A Caring Society - What role for the state?
Many good things are happening in social care. There is innovation, inspiring leadership at a local level and examples of empowered communities making a real difference. However, if this is to meet the challenge the current system is facing, we need to find a way to make these the norm rather than the exceptions. In line with this, the theme of Grant Thornton’s latest roundtable debate – led by Donna Hall (Chief Executive of Wigan Council) and Andrew Haldenby (Director of Reform) – in our caring society programme, was to consider what is the new role for the state?
More money isn’t the only answer
Too often the social care debate comes back to money, but there is a real risk that just focusing on funding misses the opportunities to drive change. There is a clear lesson from the NHS, which saw significant additional funding in the noughties, but where the extra money had little impact on the outcomes that matter to patients.
While austerity has presented real challenges to social care, it has also prompted new thinking and approaches and this could stall if funding constraints are suddenly removed. What is important is that there is enough money and discretion for local authorities to make choices based on local need and not just end up paring everything down to delivering core statutory services.
Getting partnership and collaboration right
All those involved need to work together to respond to local need. That can range from social care departments working with social housing, to cross-authority initiatives, to joint public and private sector projects.
This collaboration, though, cannot be imposed from the top or driven by the NHS. The experience of the Sustainable Transformation Plans (STPs) in health shows how expecting the NHS to lead integration and effectively enforce partnership is an unworkable model. The NHS is simply too centralised and bureaucratic to respond to local needs. Instead, local leadership should be focused on empowering individual communities to create networked, collaborative ways of working.
Empowering communities
There is a real danger that new initiatives in social care just end up as another version of the state doing things to people. To avoid that, a different mindset is needed where local authorities learn to follow and respond to community-led approaches rather than just commissioning what they think people want. That will require a real willingness to hand over both resources and power.

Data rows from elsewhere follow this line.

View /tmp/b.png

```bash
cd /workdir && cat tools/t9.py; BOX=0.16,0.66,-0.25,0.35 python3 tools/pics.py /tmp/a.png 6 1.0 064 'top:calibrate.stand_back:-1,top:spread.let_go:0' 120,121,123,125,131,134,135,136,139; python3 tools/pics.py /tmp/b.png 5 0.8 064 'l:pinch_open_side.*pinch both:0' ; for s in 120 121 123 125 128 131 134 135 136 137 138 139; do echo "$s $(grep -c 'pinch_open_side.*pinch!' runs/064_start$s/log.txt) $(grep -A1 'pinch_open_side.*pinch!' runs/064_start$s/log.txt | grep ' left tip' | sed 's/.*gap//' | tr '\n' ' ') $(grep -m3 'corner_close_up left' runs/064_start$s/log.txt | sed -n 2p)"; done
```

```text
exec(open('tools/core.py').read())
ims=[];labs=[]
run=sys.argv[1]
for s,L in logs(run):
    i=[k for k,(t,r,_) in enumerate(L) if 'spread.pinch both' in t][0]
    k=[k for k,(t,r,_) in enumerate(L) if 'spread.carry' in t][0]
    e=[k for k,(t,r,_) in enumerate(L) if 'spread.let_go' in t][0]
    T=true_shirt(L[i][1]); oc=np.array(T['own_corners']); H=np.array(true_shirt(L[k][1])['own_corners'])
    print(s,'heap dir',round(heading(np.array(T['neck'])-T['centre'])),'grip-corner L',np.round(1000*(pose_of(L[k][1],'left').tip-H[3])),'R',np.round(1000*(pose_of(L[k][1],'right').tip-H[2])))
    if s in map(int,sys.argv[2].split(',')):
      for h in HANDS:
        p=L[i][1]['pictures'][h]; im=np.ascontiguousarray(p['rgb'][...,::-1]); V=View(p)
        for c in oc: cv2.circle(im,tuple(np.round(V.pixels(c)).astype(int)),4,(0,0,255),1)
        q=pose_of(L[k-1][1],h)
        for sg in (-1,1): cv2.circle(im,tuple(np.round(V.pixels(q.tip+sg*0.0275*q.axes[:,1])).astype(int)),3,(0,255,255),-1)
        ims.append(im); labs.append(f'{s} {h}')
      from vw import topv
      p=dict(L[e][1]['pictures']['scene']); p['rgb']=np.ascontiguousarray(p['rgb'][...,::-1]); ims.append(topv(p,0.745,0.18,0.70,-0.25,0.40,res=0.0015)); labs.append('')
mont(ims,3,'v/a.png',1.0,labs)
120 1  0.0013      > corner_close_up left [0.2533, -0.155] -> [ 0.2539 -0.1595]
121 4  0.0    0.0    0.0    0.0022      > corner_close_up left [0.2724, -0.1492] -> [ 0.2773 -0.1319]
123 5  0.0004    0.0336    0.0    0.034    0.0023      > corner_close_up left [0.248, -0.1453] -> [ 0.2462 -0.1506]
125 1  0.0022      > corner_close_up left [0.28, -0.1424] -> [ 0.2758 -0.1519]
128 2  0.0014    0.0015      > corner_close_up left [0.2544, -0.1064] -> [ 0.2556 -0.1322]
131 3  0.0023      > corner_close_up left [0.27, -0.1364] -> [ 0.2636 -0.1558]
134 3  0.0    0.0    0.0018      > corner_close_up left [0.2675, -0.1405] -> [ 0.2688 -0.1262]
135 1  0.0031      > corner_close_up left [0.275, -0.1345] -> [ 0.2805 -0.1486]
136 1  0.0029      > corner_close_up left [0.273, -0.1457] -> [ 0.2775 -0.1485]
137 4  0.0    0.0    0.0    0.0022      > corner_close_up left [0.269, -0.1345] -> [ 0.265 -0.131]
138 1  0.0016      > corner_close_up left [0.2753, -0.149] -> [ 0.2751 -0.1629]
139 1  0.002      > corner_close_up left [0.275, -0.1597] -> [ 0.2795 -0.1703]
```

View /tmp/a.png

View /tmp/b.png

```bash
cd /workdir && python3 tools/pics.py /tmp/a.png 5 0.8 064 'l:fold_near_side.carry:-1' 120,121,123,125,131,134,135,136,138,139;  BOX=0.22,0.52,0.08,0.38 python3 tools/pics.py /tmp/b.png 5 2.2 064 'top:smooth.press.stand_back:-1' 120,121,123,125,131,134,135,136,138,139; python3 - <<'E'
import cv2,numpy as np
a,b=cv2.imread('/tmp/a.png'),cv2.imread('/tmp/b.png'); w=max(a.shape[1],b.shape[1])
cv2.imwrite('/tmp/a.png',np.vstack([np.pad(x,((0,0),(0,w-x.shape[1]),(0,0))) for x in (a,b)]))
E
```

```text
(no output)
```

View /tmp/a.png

The Wigan Deal is one model of how spending time in communities talking to people and finding out what they need can drive better services. That kind of approach can shift the question from, “What’s the new role for state?”to “What's the new role for communities?” That can then stimulate new grassroots approaches from community support for people with dementia, to involving schools, to using care homes as local hubs.
A different approach to risk
Achieving this will require greater trust between the state and communities and a move away from the current approach where councils can spend more money on monitoring people than providing the service. We are seeing how this can happen. Wigan adopted light touch monitoring of their £10 million investment in community projects, and of the 500 schemes they supported only two failed to deliver. This more hands off approach will require a willingness to tear up the rule book and say, “We're going to do things differently”.
It will also be important to get the language right to make sure that empowering communities is not seen as the state simply passing on its responsibilities to the individual. It needs to be presented as a positive vision about enhancing lives rather than a patronising or paternalistic imposition, with a real commitment to making communities believe they will be heard.
Engaging the workforce
None of this can happen without a workforce that is committed to a new approach. Giving people permission to innovate on the front line will be the single biggest driver of change but some people will be uncomfortable with that and be unwilling to build real relationships with residents. That might mean taking some tough decisions about removing people who do not have the right attitudes and behaviour.
Market shaping
The private sector also needs to be brought into this debate and local authorities should be trying to understand the market better and what drives its investment decisions. Too often providers find it hard to have conversation with councils yet they can be part of the solution. There are real opportunities to work together to develop more imaginative options and funding models. The challenge will be balancing the state’s need to shape and manage the market to avoid a two tier system while working closely with good quality providers to develop effective partnerships.
A brighter future
It is clear that the role of the state in social care has to change. There is too much commissioning of the same type of service, a focus on just managing decline with less money and excessive bureaucracy. But places like Wigan are doing things differently and show local government can be the engine of change. The role of the state can then become one of empowering communities and individuals to take more responsibility for their own care and so drive real change for the better.